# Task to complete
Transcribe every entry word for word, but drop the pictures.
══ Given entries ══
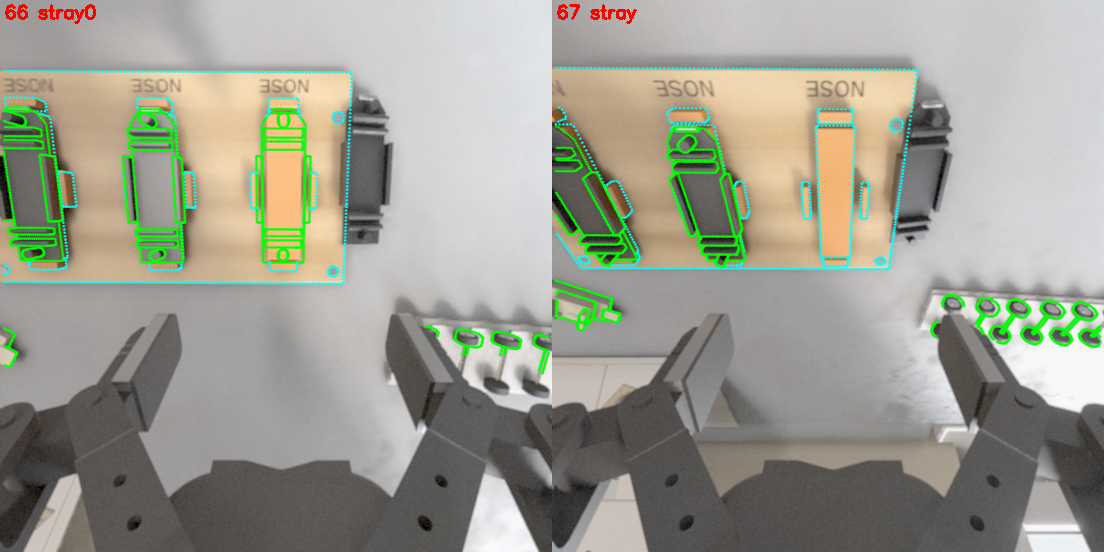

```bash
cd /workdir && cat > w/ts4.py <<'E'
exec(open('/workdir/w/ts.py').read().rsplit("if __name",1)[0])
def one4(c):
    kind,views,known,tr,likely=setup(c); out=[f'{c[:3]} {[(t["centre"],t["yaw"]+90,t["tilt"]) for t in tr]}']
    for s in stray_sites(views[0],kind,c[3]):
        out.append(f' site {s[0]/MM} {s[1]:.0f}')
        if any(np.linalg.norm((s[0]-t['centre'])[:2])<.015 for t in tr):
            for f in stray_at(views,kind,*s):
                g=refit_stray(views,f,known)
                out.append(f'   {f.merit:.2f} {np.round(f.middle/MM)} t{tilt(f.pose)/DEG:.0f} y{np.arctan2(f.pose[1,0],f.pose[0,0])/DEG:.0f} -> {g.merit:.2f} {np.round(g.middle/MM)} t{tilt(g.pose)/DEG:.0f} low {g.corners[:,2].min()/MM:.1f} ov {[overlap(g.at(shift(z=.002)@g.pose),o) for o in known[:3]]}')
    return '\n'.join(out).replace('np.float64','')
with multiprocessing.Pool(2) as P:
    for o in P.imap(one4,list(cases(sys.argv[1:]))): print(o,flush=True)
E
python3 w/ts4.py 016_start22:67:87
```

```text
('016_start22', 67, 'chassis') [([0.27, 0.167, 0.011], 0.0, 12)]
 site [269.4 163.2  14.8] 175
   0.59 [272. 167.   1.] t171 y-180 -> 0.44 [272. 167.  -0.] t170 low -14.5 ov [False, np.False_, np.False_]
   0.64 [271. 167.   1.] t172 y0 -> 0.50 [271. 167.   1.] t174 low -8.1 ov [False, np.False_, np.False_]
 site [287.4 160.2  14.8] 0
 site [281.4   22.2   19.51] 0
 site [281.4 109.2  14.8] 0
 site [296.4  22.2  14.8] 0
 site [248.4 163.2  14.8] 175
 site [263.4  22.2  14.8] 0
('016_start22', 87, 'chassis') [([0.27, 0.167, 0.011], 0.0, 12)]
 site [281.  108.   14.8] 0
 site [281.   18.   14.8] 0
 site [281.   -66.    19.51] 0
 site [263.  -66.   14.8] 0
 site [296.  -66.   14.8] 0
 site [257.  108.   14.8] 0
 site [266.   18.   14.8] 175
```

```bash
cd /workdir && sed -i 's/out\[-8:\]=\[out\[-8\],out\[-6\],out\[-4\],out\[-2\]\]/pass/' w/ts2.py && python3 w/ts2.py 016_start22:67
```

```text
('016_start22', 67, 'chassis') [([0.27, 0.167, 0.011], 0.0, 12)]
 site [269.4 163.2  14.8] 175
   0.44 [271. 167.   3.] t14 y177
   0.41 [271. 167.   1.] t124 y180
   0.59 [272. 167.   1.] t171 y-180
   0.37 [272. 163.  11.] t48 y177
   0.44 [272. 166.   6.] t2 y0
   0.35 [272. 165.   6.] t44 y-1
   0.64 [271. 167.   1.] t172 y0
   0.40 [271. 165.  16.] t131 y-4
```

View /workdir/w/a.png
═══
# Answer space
```bash
cd /workdir && cat > w/ts4.py <<'E'
exec(open('/workdir/w/ts.py').read().rsplit("if __name",1)[0])
def one4(c):
    kind,views,known,tr,likely=setup(c); out=[f'{c[:3]} {[(t["centre"],t["yaw"]+90,t["tilt"]) for t in tr]}']
    for s in stray_sites(views[0],kind,c[3]):
        out.append(f' site {s[0]/MM} {s[1]:.0f}')
        if any(np.linalg.norm((s[0]-t['centre'])[:2])<.015 for t in tr):
            for f in stray_at(views,kind,*s):
                g=refit_stray(views,f,known)
                out.append(f'   {f.merit:.2f} {np.round(f.middle/MM)} t{tilt(f.pose)/DEG:.0f} y{np.arctan2(f.pose[1,0],f.pose[0,0])/DEG:.0f} -> {g.merit:.2f} {np.round(g.middle/MM)} t{tilt(g.pose)/DEG:.0f} low {g.corners[:,2].min()/MM:.1f} ov {[overlap(g.at(shift(z=.002)@g.pose),o) for o in known[:3]]}')
    return '\n'.join(out).replace('np.float64','')
with multiprocessing.Pool(2) as P:
    for o in P.imap(one4,list(cases(sys.argv[1:]))): print(o,flush=True)
E
python3 w/ts4.py 016_start22:67:87
```

```text
('016_start22', 67, 'chassis') [([0.27, 0.167, 0.011], 0.0, 12)]
 site [269.4 163.2  14.8] 175
   0.59 [272. 167.   1.] t171 y-180 -> 0.44 [272. 167.  -0.] t170 low -14.5 ov [False, np.False_, np.False_]
   0.64 [271. 167.   1.] t172 y0 -> 0.50 [271. 167.   1.] t174 low -8.1 ov [False, np.False_, np.False_]
 site [287.4 160.2  14.8] 0
 site [281.4   22.2   19.51] 0
 site [281.4 109.2  14.8] 0
 site [296.4  22.2  14.8] 0
 site [248.4 163.2  14.8] 175
 site [263.4  22.2  14.8] 0
('016_start22', 87, 'chassis') [([0.27, 0.167, 0.011], 0.0, 12)]
 site [281.  108.   14.8] 0
 site [281.   18.   14.8] 0
 site [281.   -66.    19.51] 0
 site [263.  -66.   14.8] 0
 site [296.  -66.   14.8] 0
 site [257.  108.   14.8] 0
 site [266.   18.   14.8] 175
```

```bash
cd /workdir && sed -i 's/out\[-8:\]=\[out\[-8\],out\[-6\],out\[-4\],out\[-2\]\]/pass/' w/ts2.py && python3 w/ts2.py 016_start22:67
```

```text
('016_start22', 67, 'chassis') [([0.27, 0.167, 0.011], 0.0, 12)]
 site [269.4 163.2  14.8] 175
   0.44 [271. 167.   3.] t14 y177
   0.41 [271. 167.   1.] t124 y180
   0.59 [272. 167.   1.] t171 y-180
   0.37 [272. 163.  11.] t48 y177
   0.44 [272. 166.   6.] t2 y0
   0.35 [272. 165.   6.] t44 y-1
   0.64 [271. 167.   1.] t172 y0
   0.40 [271. 165.  16.] t131 y-4
```

View /workdir/w/a.png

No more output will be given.